Humans also advertise their “fitness” to our fellow kind. The brands we choose are symbols that signify traits that mark our success and worth in the pecking order. And, like the peacock, we often have no conscious awareness of why we are doing it.
I have created a seven-step process to scientifically unveil how marketing really works. These are the seven steps:
Step 6 is: Change the Associations. If you don’t know the associations you need to change, you don’t know the most important part of branding.
That’s because when associations shift so do market shares because we learn and make decisions through vast neural networks of associative memory.
Take for instance what many industry experts consider the most brilliantly successful ad campaign of all time: the revered and reviled Marlboro Man.
When ad executive Leo Burnett conceived the cowboy he created the most remarkable about-face in ad history. Previously positioned for women, as a milder cigarette, the filter was even printed with a red band to hide lipstick stains, and the ads openly targeted feminine sensibilities with the ladylike slogan “Mild as May.”
The rugged, masculine symbolism of the American cowboy, transformed the brand’s image by claiming attributes about the character not the product. Offering intimations of rebellion, adventure, fearlessness, and strength, the ads celebrated the heroes and villains of the time popularized by Western films.
When the campaign rolled out nationally in 1955, sales jumped 3,241% to $5 billion and the Marlboro Man would become among the most widely recognized cultural symbols.
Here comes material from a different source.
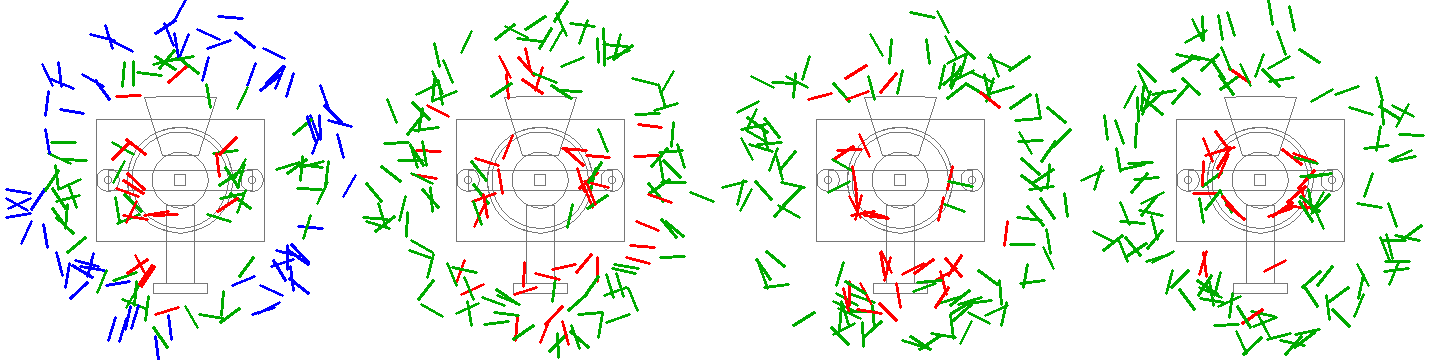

The explicit message of the Marlboro Country campaign was “come to where the flavor is,” but it was the flavor of the character that motivated smokers by offering oblique access to the defiant spirit of wranglers. While this may seem intuitive to ad creators up front, all too often marketers test these same ads with the wrong metrics on the back end, forgetting that “tastes good” and “makes me feel like a badass” are worlds apart.
And even when we uncover the deeper meaning with projective qualitative tools like storytelling, imagery, and metaphors, etc., we still can’t reliably measure these elusive associations in evaluative quantitative tests because respondents remain unaware of them or simply choose not to admit to them.
The challenge for marketers defies logic and awareness. We must identify sometimes illogical traits we unknowingly aspire to have as people and communicate those in advertising. Because it’s ironic that smoking can display our fitness to our social groups, but so, too, is the human mind.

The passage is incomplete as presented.